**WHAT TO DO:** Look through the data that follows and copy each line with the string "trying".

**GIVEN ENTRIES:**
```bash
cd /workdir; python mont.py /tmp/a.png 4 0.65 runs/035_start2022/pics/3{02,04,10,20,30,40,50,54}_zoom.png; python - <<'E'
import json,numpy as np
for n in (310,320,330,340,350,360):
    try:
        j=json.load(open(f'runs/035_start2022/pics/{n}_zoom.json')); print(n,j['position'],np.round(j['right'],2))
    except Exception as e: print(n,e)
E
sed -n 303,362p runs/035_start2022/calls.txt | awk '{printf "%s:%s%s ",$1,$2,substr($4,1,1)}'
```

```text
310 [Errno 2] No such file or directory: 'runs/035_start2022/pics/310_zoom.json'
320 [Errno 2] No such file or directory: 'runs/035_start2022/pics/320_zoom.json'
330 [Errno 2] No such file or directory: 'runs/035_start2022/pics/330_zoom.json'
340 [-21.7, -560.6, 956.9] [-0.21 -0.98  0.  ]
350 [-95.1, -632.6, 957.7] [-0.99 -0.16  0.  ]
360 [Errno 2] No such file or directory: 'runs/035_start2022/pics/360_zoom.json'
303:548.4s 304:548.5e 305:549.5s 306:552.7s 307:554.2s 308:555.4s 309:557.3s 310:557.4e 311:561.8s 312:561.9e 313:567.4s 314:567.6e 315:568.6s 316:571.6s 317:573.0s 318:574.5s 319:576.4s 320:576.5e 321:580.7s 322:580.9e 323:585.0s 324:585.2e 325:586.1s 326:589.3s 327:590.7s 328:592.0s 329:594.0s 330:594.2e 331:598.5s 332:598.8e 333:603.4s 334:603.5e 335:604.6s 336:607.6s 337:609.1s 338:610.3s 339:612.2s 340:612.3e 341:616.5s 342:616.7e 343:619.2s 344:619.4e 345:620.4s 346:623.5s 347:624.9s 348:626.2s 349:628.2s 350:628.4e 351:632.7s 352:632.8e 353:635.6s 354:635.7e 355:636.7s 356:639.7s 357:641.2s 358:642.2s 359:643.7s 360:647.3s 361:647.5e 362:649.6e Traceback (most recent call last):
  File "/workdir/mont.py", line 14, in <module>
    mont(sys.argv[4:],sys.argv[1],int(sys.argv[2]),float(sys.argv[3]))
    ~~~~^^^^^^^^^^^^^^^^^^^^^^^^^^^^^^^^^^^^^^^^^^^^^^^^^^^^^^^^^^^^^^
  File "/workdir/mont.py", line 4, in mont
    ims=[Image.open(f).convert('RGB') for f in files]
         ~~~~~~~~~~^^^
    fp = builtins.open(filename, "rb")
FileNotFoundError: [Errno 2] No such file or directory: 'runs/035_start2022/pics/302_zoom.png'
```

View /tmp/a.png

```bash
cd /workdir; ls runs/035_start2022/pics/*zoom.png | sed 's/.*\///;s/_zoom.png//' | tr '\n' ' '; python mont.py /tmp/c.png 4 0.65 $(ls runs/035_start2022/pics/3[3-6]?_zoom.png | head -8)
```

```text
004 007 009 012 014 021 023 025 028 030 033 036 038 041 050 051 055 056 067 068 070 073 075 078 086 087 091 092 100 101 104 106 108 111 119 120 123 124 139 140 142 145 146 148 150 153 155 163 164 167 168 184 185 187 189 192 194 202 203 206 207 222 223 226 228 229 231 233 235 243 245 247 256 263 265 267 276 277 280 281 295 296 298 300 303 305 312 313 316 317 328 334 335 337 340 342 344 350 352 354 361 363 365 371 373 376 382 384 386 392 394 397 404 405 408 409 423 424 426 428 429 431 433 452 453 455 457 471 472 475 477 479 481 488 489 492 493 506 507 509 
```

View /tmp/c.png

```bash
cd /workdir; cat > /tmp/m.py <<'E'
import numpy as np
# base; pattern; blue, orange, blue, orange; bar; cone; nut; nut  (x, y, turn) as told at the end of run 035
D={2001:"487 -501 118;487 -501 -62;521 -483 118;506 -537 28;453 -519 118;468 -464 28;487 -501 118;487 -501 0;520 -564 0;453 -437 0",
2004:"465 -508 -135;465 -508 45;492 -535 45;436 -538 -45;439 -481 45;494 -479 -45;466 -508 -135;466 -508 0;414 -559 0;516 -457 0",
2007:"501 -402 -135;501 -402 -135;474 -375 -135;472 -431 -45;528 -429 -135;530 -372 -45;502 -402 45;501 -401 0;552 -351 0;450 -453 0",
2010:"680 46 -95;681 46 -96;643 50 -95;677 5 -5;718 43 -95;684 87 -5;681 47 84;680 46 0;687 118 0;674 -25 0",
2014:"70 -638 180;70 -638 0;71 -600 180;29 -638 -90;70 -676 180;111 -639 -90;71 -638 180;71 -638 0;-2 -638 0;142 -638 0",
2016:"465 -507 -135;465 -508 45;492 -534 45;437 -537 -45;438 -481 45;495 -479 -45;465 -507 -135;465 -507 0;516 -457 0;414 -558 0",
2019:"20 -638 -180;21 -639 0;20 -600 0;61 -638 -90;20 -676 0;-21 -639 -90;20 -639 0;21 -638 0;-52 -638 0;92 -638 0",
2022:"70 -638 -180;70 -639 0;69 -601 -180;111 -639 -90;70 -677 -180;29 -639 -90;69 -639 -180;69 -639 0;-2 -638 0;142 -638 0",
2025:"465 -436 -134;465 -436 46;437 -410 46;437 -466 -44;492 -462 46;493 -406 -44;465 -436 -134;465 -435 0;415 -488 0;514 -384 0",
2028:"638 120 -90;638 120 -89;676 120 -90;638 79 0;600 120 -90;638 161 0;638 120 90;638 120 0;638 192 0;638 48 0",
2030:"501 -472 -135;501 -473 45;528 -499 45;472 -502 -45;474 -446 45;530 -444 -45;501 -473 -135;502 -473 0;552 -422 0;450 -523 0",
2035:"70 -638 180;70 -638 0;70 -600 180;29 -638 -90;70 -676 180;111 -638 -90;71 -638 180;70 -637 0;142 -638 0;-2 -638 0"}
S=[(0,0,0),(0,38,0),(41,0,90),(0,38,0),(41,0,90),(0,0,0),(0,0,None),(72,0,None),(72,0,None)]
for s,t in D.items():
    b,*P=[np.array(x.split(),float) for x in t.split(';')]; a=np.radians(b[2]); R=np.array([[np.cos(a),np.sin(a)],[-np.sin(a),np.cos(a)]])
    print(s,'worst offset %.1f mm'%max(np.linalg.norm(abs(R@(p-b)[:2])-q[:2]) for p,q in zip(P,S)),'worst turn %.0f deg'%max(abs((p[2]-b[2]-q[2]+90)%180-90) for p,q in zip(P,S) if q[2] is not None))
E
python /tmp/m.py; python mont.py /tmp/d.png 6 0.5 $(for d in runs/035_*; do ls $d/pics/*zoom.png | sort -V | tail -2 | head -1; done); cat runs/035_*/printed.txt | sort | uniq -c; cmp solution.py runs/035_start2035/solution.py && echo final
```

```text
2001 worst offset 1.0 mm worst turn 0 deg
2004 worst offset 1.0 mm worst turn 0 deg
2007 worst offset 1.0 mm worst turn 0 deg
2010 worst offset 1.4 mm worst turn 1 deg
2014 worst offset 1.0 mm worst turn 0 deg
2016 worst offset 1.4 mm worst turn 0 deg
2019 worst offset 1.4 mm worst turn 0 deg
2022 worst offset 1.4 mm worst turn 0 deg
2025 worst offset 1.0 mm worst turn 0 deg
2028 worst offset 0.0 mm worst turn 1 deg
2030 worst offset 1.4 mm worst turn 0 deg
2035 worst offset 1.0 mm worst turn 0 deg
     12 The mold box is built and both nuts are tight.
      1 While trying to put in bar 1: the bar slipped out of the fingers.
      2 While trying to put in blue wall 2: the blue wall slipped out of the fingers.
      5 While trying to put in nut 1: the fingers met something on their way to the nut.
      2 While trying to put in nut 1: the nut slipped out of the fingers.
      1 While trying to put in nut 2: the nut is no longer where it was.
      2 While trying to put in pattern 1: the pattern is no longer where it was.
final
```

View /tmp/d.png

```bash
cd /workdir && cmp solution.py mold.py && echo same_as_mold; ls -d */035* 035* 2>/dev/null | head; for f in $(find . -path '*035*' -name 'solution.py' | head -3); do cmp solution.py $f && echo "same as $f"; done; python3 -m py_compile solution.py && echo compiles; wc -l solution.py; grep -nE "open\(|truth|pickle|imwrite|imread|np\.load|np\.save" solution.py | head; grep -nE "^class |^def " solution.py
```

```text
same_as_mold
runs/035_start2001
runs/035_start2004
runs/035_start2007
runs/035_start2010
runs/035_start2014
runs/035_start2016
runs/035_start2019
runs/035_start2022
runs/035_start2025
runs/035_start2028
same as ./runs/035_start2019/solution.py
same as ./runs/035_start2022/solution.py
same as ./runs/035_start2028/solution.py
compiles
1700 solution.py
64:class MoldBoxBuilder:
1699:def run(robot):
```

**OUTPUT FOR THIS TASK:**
      1 While trying to put in bar 1: the bar slipped out of the fingers.
      2 While trying to put in blue wall 2: the blue wall slipped out of the fingers.
      5 While trying to put in nut 1: the fingers met something on their way to the nut.
      2 While trying to put in nut 1: the nut slipped out of the fingers.
      1 While trying to put in nut 2: the nut is no longer where it was.
      2 While trying to put in pattern 1: the pattern is no longer where it was.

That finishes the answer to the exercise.